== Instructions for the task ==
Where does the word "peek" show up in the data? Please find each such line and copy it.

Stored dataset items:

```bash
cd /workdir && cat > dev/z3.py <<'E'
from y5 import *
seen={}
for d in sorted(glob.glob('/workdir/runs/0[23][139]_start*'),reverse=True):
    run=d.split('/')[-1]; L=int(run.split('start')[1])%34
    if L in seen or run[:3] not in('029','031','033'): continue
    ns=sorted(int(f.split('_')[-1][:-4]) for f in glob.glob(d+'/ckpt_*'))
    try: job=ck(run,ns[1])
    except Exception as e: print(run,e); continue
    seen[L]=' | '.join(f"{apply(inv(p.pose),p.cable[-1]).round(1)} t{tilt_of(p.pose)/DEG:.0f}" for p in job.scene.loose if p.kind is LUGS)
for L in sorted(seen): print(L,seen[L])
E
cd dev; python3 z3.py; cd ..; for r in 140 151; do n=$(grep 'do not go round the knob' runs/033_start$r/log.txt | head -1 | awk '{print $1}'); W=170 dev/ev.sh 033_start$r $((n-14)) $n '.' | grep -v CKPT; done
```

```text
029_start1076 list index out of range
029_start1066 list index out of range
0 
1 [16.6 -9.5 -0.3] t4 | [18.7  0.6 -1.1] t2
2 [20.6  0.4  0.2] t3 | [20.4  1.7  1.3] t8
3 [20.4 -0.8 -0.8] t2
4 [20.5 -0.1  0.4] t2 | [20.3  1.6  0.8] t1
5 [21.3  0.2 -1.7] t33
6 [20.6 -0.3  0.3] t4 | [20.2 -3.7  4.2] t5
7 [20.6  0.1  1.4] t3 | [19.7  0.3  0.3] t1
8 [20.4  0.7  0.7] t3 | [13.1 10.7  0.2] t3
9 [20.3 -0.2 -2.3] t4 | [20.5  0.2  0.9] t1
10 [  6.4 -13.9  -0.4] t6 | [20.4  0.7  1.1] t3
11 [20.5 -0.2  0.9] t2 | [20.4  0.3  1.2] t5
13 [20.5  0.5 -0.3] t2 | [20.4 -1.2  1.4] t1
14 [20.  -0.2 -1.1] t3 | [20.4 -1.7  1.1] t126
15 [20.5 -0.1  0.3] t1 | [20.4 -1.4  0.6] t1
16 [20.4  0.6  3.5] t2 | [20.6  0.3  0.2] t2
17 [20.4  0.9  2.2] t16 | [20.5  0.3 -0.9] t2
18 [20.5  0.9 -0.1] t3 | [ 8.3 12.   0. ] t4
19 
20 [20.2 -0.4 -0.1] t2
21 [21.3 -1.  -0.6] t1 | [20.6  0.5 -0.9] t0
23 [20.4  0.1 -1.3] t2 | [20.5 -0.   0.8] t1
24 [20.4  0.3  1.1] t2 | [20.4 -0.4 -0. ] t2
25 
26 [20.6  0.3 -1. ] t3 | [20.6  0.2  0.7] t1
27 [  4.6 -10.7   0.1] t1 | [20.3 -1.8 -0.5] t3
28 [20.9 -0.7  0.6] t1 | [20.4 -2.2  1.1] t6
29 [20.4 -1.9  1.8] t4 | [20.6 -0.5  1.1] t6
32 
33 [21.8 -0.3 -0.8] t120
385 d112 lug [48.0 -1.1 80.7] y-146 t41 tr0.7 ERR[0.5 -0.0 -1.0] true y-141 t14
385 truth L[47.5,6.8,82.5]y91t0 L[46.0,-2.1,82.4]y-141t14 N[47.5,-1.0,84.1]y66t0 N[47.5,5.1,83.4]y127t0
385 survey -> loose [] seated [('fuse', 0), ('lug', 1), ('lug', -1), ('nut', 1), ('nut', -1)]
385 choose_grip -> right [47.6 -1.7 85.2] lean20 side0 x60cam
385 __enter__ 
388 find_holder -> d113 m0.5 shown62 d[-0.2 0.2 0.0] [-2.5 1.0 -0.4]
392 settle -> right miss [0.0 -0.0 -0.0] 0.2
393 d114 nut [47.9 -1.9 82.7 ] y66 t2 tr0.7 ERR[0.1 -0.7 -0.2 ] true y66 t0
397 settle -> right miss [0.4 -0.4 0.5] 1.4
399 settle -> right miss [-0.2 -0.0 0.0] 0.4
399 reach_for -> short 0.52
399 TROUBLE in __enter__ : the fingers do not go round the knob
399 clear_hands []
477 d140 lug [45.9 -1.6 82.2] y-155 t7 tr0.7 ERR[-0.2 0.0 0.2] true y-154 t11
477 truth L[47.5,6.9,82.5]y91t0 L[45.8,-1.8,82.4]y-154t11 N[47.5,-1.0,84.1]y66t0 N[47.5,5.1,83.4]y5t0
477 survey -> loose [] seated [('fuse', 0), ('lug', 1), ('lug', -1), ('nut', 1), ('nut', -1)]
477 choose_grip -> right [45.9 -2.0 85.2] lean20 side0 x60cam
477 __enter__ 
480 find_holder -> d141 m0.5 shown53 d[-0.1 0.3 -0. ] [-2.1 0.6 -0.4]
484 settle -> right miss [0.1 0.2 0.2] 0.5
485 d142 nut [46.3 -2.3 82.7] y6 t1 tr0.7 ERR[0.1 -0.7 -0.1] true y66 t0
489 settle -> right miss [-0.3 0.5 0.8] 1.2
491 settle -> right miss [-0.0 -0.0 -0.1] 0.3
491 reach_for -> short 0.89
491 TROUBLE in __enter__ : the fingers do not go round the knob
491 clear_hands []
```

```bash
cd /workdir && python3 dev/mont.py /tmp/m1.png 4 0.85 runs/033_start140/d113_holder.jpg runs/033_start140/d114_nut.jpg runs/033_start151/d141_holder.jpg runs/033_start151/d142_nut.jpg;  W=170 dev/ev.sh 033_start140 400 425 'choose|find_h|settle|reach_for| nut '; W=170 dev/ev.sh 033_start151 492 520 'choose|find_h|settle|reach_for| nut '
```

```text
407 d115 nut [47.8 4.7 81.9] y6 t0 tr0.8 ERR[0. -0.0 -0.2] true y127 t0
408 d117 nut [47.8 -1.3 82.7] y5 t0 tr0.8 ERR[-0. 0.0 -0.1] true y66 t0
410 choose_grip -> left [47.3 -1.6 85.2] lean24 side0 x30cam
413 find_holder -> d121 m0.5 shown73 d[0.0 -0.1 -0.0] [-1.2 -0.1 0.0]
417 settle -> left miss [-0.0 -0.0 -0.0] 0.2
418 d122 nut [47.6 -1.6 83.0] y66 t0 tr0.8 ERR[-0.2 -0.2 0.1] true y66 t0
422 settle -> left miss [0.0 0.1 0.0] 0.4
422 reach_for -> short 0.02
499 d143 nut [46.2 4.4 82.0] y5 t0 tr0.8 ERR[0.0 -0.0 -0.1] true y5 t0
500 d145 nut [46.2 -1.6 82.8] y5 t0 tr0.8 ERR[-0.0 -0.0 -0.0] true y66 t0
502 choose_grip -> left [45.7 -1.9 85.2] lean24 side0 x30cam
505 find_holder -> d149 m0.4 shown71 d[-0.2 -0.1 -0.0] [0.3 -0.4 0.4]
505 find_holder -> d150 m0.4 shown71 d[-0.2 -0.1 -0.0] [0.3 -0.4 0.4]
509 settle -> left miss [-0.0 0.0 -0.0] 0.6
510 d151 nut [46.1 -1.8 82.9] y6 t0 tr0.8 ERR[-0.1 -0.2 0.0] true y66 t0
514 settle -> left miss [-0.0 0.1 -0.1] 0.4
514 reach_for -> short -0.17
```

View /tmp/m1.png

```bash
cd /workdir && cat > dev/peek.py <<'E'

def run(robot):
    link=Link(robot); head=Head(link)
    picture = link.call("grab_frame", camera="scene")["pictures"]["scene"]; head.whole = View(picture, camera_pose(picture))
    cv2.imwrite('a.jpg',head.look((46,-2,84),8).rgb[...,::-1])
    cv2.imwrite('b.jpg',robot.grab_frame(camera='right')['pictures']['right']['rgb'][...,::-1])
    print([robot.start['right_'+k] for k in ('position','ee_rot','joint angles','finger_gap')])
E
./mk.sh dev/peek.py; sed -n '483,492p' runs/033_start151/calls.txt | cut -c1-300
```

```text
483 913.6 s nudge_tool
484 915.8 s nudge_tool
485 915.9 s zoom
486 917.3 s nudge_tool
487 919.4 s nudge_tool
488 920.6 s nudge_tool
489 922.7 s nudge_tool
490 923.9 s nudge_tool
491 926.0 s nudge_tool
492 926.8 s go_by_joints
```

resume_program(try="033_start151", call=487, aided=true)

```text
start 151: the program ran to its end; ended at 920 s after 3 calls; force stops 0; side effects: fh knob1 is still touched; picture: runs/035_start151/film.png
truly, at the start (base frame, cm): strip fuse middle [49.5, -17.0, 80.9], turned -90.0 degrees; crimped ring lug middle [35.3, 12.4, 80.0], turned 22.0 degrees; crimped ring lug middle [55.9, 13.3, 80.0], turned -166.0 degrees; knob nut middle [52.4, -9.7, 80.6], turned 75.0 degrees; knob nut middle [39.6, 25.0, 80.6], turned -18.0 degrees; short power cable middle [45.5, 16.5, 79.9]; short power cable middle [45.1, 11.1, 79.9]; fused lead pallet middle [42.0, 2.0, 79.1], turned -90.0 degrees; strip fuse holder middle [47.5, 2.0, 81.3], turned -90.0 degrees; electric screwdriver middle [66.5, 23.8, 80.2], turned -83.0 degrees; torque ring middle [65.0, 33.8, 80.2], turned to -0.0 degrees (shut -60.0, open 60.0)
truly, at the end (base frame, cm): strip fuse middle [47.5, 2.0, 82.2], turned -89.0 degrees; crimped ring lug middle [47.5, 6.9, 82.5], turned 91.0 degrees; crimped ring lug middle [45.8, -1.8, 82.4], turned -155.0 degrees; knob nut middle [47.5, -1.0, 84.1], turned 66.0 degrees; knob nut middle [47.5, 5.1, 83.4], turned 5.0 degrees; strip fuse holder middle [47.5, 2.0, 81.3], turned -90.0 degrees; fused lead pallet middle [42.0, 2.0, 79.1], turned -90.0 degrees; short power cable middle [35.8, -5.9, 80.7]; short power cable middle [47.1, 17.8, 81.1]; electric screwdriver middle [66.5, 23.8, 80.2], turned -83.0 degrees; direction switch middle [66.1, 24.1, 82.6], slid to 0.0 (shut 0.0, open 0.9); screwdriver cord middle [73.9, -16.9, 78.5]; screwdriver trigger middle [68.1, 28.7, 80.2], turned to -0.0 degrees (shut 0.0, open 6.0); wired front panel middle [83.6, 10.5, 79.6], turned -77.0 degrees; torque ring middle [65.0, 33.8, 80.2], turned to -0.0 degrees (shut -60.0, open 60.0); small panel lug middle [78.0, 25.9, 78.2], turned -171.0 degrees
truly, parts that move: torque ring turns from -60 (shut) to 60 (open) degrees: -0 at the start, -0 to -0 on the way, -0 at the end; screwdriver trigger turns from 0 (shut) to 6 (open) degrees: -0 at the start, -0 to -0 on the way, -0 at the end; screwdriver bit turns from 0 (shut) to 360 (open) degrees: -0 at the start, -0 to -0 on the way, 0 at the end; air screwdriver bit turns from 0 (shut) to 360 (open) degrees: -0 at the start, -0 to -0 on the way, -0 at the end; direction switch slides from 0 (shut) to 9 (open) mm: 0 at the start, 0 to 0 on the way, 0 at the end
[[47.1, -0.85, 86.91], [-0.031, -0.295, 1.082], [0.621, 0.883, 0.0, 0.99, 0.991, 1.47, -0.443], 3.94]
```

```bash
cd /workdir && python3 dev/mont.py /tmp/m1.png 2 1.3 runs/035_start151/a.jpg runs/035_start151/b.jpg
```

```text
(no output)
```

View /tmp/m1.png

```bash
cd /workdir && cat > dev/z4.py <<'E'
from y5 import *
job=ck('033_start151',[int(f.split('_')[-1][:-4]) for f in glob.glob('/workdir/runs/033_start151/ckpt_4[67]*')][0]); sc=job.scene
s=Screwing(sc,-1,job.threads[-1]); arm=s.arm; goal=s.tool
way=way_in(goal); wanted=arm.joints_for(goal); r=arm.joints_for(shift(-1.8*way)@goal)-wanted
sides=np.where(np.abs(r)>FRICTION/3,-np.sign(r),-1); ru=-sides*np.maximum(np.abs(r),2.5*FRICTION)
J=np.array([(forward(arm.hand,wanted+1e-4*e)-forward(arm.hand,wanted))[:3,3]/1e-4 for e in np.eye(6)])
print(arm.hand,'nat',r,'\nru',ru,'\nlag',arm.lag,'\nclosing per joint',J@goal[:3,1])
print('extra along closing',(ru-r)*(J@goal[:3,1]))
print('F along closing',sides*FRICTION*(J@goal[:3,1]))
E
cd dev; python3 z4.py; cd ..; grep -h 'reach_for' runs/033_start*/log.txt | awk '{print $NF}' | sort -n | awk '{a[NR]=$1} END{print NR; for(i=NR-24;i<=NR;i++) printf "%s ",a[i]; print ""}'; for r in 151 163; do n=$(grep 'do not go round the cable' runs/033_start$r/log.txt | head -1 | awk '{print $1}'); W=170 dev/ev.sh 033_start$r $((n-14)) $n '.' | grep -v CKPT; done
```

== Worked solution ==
cd /workdir && cat > dev/peek.py <<'E'
./mk.sh dev/peek.py; sed -n '483,492p' runs/033_start151/calls.txt | cut -c1-300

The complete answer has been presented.